Hacı Ömer Apartmanı'na ait 18 Şubat 2023, 4 Mart 2023, 21 Mart 2023 ve 24 Mart 2023 tarihli olay yeri ve malzeme test raporlarında, kolon boyut ve donatıları hakkında net bir bilgi yer almamaktadır. Fakat raporlarda etriye aralıklarının çok fazla olduğu söylenmektedir. Bir ölçüm yapılmadığı için bununla ilgili bir değerlendirme yapılamamıştır.

"BİLİRKİŞİLER SAVCILARA DİREKTİF VEREMEZ"

Davanın avukatlarından Naim Eminoğlu, bilirkişi raporuyla ilgili olarak şu değerlendirmeleri yaptı:

- Takip ettiğimiz deprem soruşturmalarından birinden bir tahliye haberi aldık. Bu tahliye haberi, müvekkillerimizin yakınlarını kaybettiği Hacı Ömer Apartmanı soruşturmasına ilişkindi. Bu soruşturmada aynı zamanda Ebrar Sitelerinin de müteahhiti olan Tevfik Tepebaşı tutuklanmıştı geçtiğimiz Temmuz ayında. Ancak 5 Ocak tarihinde biz tahliye edildiğini savcılıktan öğrendik. Tahliye edilme gerekçesi olarak da bilirkişi raporu bize gösterildi. Bilirkişi raporunda ise pek çok hukuka aykırı husus var.

- En başta zaten bilirkişi, raporun sonunda binanın yapımındaki tüm sorumluları kamu görevlileri de dahil herkesin tali kusurlu olduğunu belirtmiş. Bu, başlı başına hukuka aykırı bir durum. Bilirkişilerin böyle bir görevi yok. Bu kabul edilemez bir tutum. Yani savcılara şu asli kusurlu, bu tali kusurlu gibi bir direktif veremez bilirkişiler. Zaten bizim savcılıkla yaptığımız görüşmede savcılık, Cumhuriyet Başsavcılığı’nın bu konuda, deprem soruşturmaları konusunda bilirkişi raporlarına uyulması gerektiğini söyledi.
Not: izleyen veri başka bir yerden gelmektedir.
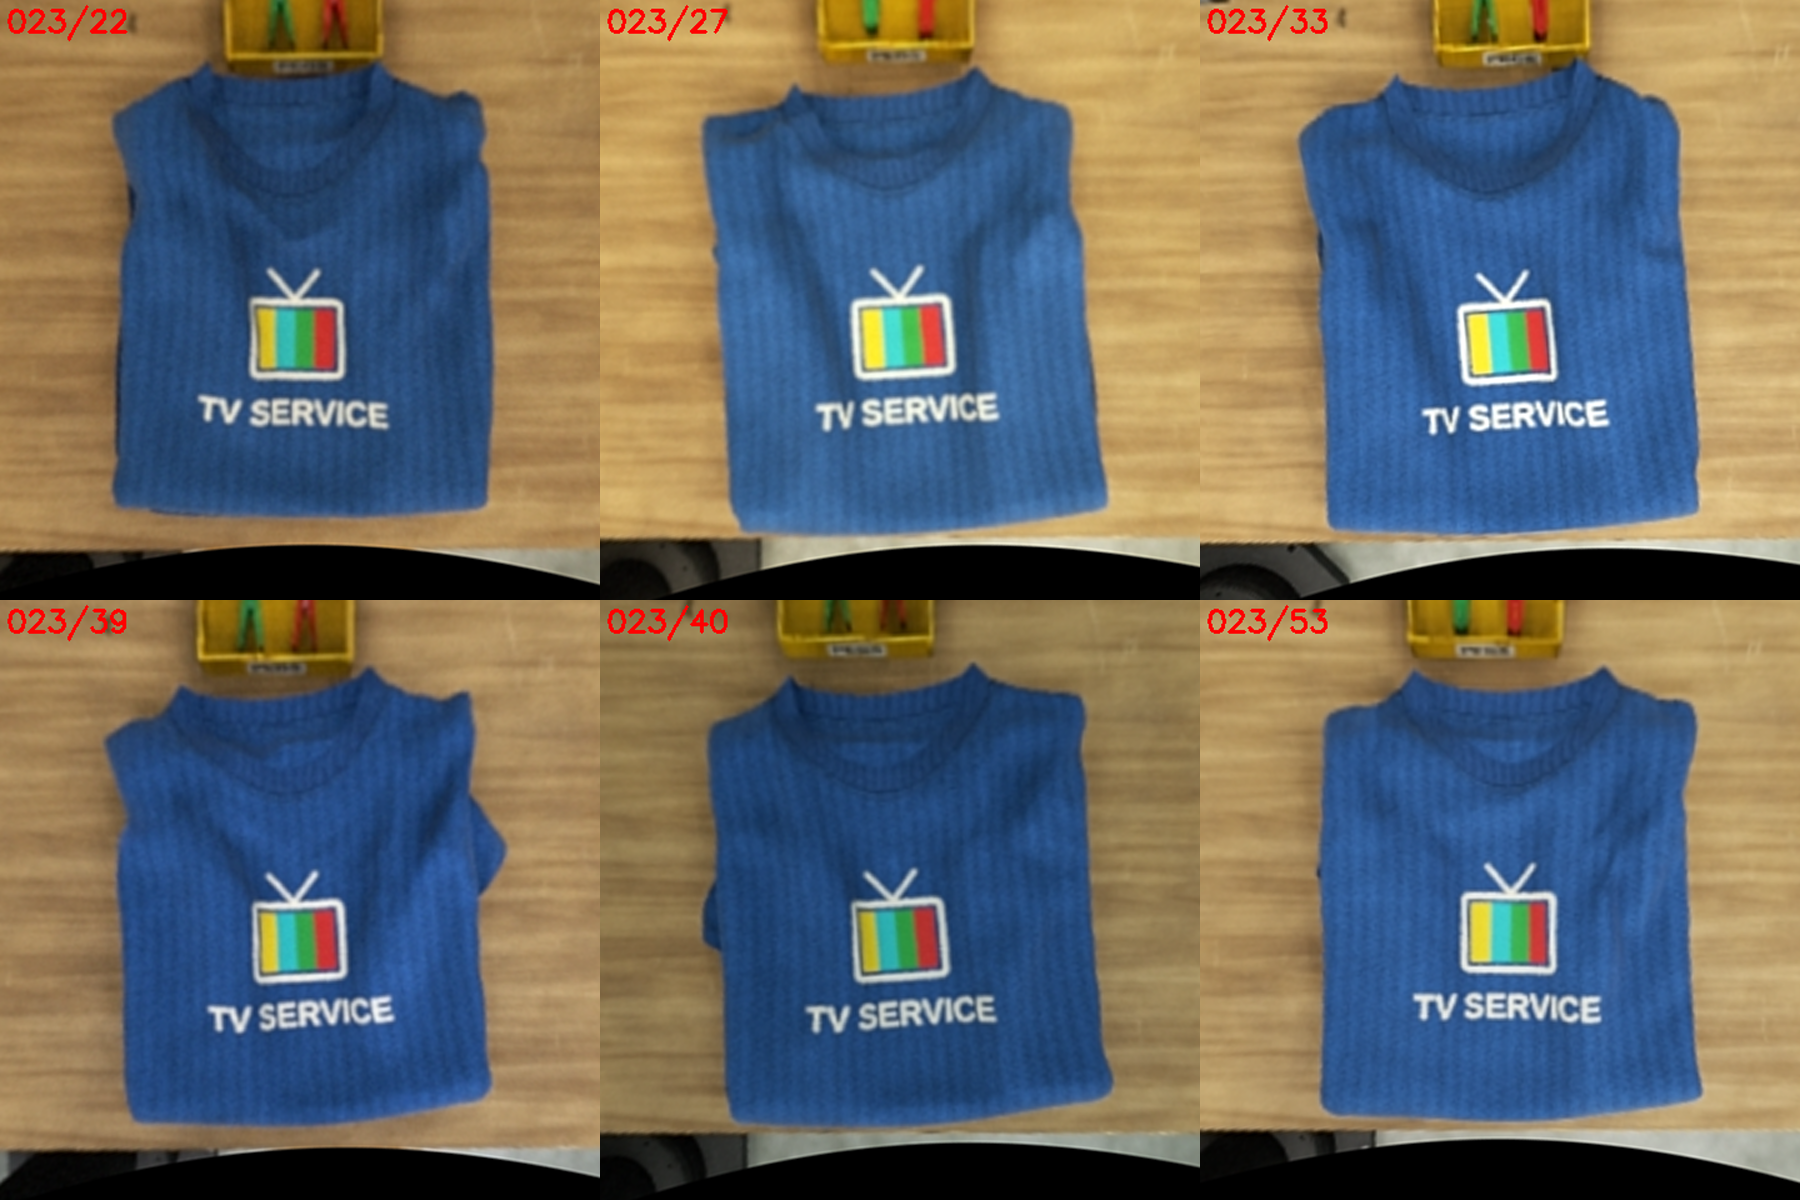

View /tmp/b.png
Yani bilirkişi raporlarına göre hareket ediyor maalesef bu konuda savcılıklar.

"MALZEME EKSİK, KUM KULLANILMIŞ..."

- Ayrıca raporda, pek çok eksiklik tespit edilmiş. Ancak bazı hususlar, binanın 1997 yılında yapılmasından dolayı tespit edilememiş. Bu tespit edilemeyen hususlara değinilerek tali kusurlu olduğu söyleniyor ancak pek çok eksiklik de mevcut binada. Biz şunu da tespit ettik. Binanın yıkıldığı yerde yapılan ön bilirkişi raporu vardı. O bilirkişi raporuyla bu bilirkişi raporu arasında hiçbir benzerlik yok. O bilirkişi raporunda binanın yapıldığı malzemelerin eksik olduğu, kum kullanıldığı, betonun dağıldığı gibi hususlar vardı.

- Ancak bu bilirkişi raporunda bunlara hiç değinilmemiş. Açık bir şekilde bir çelişki var iki raporda. Ancak savcılık, son bilirkişi raporuna dayanarak Tevfik Tepebaşı’nı yüzlerce kişinin öldürülmesinde sorumlu olan kişiyi Hacı Ömer Apartmanı soruşturması kapsamında tahliye etti. Biz bunu kabul etmiyoruz, adalet istiyoruz.